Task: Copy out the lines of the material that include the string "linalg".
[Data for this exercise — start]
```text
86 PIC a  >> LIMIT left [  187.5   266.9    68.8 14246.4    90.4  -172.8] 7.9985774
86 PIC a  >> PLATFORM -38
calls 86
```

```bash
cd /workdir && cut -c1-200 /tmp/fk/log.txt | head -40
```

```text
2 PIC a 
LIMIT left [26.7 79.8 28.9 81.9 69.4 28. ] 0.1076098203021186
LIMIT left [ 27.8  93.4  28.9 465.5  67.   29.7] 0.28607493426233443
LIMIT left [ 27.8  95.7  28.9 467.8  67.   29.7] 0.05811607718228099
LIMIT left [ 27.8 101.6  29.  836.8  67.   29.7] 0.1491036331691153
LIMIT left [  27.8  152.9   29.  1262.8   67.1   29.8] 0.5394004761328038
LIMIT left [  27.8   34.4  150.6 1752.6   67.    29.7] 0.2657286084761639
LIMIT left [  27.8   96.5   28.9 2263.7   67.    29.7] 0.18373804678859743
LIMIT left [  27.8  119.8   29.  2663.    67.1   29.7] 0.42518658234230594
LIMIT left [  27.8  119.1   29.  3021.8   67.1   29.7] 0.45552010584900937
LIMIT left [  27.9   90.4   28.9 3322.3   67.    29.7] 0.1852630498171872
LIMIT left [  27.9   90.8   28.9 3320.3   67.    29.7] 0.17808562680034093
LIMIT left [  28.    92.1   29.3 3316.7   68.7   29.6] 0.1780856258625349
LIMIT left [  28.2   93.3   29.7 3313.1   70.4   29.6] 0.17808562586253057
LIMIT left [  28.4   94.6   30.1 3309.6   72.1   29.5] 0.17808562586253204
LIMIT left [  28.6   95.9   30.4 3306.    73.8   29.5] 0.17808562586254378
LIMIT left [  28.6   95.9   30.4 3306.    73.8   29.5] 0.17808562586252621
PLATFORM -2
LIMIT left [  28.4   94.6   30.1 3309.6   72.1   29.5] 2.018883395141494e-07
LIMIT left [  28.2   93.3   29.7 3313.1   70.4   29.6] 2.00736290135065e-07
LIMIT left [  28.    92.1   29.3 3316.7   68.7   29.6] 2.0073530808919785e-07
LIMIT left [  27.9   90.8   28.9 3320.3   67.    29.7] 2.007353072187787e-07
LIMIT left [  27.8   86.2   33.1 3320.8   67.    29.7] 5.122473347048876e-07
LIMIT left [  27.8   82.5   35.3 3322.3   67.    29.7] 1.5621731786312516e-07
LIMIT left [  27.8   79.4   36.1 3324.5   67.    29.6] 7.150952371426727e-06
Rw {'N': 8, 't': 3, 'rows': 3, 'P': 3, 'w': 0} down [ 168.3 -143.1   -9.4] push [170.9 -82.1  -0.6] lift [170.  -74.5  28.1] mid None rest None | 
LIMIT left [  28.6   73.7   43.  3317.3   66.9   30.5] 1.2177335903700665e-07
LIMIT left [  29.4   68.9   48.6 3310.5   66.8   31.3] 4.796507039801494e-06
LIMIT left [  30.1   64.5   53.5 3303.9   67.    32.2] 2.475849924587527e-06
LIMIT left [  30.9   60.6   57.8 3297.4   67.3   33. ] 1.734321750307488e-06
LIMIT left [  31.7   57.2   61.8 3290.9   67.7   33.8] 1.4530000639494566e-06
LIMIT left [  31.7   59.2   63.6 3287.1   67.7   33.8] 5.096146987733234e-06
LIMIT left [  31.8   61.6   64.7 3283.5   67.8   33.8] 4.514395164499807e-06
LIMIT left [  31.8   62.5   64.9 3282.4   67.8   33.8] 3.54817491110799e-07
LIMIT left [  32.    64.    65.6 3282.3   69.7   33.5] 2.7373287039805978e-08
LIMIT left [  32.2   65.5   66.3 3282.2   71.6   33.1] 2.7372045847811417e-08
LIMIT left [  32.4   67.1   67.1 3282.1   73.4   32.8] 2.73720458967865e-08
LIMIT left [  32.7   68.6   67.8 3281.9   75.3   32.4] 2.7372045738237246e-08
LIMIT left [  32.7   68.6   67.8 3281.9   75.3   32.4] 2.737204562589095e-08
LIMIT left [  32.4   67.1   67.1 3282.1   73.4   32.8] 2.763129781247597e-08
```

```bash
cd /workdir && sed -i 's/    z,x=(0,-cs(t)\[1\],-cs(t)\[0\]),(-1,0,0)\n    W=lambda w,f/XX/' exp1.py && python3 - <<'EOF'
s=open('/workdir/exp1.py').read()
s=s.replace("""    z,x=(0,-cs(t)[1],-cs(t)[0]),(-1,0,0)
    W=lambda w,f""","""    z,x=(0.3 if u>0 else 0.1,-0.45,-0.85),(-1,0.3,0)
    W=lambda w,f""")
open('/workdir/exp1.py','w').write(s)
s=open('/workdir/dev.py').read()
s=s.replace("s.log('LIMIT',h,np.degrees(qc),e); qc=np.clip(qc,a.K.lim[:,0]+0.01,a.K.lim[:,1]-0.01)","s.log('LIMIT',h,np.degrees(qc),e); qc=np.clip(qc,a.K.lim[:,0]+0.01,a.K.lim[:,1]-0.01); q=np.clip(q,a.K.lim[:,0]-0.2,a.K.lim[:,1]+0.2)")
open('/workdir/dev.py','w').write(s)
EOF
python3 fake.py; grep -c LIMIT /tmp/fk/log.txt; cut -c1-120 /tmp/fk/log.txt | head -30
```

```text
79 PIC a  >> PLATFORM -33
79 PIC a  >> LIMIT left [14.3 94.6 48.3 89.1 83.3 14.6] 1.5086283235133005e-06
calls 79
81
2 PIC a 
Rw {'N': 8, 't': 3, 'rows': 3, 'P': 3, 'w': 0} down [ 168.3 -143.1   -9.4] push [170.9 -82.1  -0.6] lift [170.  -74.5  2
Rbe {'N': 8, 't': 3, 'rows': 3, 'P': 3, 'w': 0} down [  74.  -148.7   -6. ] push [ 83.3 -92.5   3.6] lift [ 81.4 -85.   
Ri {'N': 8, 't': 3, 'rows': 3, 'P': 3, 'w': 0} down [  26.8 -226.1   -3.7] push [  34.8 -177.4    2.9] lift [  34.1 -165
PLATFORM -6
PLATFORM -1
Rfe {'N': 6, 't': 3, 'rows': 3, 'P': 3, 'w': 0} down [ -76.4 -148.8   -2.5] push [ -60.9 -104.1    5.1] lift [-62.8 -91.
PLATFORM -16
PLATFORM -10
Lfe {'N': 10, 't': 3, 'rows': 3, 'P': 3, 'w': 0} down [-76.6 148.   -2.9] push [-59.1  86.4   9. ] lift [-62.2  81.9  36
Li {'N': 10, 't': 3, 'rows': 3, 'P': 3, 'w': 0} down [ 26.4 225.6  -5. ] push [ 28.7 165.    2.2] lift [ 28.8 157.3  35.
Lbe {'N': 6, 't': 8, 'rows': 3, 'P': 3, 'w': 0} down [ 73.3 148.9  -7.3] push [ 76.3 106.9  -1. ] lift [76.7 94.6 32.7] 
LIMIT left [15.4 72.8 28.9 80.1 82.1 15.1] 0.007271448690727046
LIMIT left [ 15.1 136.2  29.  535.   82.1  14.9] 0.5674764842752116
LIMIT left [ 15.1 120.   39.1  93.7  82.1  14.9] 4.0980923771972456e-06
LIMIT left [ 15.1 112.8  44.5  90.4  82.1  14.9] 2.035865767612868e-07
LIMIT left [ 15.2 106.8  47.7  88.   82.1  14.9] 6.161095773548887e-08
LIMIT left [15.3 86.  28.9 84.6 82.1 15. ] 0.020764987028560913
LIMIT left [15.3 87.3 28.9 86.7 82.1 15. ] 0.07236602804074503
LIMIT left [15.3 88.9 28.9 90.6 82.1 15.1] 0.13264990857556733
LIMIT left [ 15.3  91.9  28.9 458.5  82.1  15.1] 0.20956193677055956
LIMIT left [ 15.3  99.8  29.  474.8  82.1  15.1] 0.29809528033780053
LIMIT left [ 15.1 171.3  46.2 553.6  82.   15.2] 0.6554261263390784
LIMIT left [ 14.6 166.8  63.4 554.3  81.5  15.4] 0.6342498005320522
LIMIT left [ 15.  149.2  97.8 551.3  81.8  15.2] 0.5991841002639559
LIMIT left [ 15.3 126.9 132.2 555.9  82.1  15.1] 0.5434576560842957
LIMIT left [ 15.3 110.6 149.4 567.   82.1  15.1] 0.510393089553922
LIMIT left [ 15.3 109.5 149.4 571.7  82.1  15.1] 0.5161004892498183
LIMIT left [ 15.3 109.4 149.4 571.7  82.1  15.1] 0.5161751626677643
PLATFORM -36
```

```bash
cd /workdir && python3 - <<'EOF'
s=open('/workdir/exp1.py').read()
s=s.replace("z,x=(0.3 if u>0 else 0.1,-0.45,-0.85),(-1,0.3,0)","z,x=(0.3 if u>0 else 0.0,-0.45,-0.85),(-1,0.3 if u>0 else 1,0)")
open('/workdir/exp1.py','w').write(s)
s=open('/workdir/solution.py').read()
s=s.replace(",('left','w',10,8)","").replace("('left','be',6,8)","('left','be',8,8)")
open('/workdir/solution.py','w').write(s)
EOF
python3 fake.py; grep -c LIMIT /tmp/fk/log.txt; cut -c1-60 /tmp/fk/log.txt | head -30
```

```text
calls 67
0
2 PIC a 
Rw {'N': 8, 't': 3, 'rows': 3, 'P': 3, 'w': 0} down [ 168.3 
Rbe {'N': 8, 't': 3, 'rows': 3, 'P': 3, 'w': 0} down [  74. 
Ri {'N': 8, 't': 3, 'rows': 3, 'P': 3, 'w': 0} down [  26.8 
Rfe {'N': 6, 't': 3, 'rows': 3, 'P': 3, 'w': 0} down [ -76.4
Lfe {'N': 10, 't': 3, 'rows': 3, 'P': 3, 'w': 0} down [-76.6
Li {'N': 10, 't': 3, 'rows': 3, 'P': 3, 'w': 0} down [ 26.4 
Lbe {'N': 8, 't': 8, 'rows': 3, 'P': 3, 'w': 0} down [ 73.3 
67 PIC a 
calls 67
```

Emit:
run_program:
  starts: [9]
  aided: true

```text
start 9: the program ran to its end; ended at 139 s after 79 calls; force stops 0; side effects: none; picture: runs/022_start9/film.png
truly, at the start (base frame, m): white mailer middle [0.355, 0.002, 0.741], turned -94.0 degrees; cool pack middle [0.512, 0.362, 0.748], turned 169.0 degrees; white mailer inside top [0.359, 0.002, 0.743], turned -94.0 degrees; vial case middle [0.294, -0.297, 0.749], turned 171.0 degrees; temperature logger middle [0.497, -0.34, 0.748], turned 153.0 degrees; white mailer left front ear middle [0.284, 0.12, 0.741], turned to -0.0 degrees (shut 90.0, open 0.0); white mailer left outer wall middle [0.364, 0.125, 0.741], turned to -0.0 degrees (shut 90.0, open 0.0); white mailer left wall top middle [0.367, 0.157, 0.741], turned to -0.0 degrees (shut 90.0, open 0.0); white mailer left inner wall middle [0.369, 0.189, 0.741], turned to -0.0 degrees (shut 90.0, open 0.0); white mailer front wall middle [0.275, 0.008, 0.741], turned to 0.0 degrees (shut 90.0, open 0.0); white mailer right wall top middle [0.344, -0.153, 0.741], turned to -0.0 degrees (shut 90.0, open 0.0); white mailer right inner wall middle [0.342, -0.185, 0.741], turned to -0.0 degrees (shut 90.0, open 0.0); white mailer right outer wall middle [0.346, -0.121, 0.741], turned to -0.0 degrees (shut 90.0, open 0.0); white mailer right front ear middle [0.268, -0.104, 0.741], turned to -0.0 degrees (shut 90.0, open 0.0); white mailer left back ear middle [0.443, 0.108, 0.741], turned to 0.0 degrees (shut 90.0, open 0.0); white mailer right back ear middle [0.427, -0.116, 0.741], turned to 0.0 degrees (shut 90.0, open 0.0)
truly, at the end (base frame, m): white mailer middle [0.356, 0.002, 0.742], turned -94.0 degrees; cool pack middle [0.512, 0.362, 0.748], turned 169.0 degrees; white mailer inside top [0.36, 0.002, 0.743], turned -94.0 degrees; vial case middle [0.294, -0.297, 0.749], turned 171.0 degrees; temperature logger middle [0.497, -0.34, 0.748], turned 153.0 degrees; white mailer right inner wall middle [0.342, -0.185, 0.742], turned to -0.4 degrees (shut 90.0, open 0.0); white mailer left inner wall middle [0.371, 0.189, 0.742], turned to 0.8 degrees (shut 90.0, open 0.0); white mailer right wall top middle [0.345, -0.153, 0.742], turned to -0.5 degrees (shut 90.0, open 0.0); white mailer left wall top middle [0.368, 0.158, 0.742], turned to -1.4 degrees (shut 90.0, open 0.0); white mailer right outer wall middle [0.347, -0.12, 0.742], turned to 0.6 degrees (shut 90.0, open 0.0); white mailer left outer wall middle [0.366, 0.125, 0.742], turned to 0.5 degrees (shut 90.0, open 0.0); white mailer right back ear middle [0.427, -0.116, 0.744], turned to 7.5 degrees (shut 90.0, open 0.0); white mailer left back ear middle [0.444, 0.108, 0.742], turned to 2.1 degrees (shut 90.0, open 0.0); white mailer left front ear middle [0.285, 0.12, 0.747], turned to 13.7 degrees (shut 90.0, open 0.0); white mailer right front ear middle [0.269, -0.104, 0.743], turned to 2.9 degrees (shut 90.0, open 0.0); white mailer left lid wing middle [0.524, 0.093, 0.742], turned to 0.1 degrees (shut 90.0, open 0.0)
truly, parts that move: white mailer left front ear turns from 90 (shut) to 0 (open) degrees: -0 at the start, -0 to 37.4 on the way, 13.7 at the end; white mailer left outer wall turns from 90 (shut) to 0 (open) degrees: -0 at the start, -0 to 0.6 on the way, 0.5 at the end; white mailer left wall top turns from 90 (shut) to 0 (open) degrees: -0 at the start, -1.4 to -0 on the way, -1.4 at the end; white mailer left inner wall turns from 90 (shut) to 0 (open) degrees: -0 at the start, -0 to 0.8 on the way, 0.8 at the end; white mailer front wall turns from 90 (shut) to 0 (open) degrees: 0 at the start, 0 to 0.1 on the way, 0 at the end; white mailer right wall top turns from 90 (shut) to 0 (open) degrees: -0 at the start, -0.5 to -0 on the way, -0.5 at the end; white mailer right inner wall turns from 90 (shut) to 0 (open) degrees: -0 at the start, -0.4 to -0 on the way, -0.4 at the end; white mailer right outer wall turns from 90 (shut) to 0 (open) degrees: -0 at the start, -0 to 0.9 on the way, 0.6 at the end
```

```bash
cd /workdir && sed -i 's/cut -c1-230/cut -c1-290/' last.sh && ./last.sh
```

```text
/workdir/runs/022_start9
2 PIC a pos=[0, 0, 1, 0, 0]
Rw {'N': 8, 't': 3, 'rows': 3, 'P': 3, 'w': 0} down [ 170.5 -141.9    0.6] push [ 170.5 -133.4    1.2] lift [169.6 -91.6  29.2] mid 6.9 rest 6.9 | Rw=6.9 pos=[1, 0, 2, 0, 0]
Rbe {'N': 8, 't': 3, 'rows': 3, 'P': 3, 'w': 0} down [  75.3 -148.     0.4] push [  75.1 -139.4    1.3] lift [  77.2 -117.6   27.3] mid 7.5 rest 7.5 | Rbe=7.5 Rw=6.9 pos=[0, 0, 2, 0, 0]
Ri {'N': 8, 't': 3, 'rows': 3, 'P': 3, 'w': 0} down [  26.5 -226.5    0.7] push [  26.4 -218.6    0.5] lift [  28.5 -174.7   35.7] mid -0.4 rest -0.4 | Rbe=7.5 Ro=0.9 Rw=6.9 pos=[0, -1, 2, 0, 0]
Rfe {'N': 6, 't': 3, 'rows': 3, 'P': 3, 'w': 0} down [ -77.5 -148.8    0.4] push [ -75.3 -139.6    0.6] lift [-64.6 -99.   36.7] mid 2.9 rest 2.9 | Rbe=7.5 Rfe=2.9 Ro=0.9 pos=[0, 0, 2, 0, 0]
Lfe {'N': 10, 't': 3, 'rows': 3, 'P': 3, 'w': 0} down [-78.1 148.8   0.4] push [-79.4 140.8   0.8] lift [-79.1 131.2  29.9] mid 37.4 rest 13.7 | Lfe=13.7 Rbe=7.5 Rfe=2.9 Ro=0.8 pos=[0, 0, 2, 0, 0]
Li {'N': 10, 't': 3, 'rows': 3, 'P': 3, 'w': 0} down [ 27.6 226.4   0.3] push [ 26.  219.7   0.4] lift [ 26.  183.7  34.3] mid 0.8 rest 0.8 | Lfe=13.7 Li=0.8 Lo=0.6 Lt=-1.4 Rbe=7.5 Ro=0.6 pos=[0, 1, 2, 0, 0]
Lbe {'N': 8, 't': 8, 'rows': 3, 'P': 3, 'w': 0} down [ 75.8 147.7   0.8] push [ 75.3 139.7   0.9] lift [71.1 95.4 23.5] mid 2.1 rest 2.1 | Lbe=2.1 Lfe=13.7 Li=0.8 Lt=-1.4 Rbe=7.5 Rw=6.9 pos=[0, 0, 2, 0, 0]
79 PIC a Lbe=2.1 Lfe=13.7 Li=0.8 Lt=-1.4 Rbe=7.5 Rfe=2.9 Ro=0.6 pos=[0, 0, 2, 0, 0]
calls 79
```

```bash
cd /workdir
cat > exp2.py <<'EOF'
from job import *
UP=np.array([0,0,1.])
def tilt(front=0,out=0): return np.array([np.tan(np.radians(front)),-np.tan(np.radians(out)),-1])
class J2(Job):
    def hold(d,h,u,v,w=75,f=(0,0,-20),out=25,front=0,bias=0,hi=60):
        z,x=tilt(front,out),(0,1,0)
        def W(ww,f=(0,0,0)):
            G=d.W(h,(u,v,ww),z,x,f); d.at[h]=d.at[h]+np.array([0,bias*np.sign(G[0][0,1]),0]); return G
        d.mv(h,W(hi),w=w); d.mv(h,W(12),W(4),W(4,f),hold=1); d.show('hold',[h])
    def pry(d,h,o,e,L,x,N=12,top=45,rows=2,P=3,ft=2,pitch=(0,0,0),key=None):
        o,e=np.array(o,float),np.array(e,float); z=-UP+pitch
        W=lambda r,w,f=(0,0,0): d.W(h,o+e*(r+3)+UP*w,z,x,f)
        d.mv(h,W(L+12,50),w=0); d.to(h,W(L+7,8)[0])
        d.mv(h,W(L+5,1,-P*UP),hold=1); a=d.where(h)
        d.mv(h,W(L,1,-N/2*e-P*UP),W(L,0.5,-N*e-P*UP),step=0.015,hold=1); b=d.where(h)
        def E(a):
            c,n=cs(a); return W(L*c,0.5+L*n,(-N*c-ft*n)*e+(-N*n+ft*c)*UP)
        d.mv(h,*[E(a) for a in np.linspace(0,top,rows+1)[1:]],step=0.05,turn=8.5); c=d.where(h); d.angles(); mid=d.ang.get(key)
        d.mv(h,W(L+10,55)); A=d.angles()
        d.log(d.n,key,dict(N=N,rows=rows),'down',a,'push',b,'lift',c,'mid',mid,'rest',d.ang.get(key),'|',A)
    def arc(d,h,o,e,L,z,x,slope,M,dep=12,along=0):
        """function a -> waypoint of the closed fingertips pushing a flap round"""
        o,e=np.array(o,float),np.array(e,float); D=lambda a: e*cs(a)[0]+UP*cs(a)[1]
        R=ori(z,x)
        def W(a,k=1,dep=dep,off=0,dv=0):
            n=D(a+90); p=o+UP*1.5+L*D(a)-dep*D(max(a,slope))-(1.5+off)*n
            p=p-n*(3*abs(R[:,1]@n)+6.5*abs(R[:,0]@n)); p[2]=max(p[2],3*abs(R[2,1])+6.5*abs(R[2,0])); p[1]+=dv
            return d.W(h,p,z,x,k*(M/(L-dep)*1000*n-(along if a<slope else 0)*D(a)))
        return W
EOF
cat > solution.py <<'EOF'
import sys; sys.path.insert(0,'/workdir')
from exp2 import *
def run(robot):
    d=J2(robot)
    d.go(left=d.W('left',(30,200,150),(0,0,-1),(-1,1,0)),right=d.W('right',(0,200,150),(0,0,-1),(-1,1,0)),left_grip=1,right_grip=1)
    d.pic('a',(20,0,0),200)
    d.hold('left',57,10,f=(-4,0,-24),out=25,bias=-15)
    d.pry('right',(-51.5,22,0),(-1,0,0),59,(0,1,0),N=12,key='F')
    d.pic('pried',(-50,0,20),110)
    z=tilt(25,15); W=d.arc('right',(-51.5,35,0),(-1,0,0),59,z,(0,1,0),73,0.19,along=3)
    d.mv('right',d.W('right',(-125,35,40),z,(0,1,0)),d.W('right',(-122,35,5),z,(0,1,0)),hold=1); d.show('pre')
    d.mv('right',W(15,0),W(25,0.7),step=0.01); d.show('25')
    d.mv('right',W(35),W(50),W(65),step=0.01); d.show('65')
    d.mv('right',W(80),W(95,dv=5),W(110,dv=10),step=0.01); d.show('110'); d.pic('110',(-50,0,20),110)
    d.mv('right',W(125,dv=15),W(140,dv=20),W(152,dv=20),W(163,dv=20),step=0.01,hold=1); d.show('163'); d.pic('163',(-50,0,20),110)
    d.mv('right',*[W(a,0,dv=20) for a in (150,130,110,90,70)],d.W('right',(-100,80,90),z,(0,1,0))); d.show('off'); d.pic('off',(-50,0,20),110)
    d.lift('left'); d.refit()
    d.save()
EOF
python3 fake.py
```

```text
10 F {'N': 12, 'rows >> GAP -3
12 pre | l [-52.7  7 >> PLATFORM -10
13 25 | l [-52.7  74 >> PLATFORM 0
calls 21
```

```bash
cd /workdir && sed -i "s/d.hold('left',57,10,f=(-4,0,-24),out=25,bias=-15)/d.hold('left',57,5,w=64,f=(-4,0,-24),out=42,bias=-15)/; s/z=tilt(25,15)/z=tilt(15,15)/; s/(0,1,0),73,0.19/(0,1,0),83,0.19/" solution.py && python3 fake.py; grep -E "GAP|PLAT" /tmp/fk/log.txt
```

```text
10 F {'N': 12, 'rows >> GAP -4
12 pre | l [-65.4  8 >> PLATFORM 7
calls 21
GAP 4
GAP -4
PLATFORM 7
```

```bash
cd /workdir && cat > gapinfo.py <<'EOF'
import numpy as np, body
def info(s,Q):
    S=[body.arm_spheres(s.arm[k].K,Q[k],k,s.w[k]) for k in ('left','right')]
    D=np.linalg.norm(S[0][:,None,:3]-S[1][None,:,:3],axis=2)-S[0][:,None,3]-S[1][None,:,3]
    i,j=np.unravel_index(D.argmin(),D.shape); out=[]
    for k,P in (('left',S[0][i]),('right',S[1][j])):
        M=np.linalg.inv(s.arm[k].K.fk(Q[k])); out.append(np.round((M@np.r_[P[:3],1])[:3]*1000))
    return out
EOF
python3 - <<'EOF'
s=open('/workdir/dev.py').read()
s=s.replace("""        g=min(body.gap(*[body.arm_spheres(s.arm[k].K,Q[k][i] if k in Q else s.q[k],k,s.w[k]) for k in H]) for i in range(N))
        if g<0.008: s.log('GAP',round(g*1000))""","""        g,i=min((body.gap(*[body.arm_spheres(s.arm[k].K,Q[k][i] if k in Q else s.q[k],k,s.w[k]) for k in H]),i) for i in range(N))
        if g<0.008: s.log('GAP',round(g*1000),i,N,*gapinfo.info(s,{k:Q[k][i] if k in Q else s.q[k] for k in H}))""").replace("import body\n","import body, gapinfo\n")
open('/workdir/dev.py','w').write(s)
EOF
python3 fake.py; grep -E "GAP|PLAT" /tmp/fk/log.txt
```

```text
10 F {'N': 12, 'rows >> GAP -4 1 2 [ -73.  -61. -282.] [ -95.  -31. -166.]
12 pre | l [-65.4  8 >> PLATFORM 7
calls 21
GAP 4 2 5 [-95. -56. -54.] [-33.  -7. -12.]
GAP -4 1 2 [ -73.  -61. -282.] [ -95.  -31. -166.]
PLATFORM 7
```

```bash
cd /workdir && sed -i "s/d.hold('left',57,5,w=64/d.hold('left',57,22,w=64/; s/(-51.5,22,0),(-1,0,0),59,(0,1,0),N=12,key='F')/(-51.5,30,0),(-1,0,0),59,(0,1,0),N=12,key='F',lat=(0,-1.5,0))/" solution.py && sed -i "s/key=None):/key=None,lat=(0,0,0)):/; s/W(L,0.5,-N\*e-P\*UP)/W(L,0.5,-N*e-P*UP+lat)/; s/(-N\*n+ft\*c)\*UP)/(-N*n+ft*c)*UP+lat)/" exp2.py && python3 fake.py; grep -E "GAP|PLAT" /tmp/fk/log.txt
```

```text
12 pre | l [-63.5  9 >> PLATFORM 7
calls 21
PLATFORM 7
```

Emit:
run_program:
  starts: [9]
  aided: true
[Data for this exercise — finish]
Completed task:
    D=np.linalg.norm(S[0][:,None,:3]-S[1][None,:,:3],axis=2)-S[0][:,None,3]-S[1][None,:,3]
        M=np.linalg.inv(s.arm[k].K.fk(Q[k])); out.append(np.round((M@np.r_[P[:3],1])[:3]*1000))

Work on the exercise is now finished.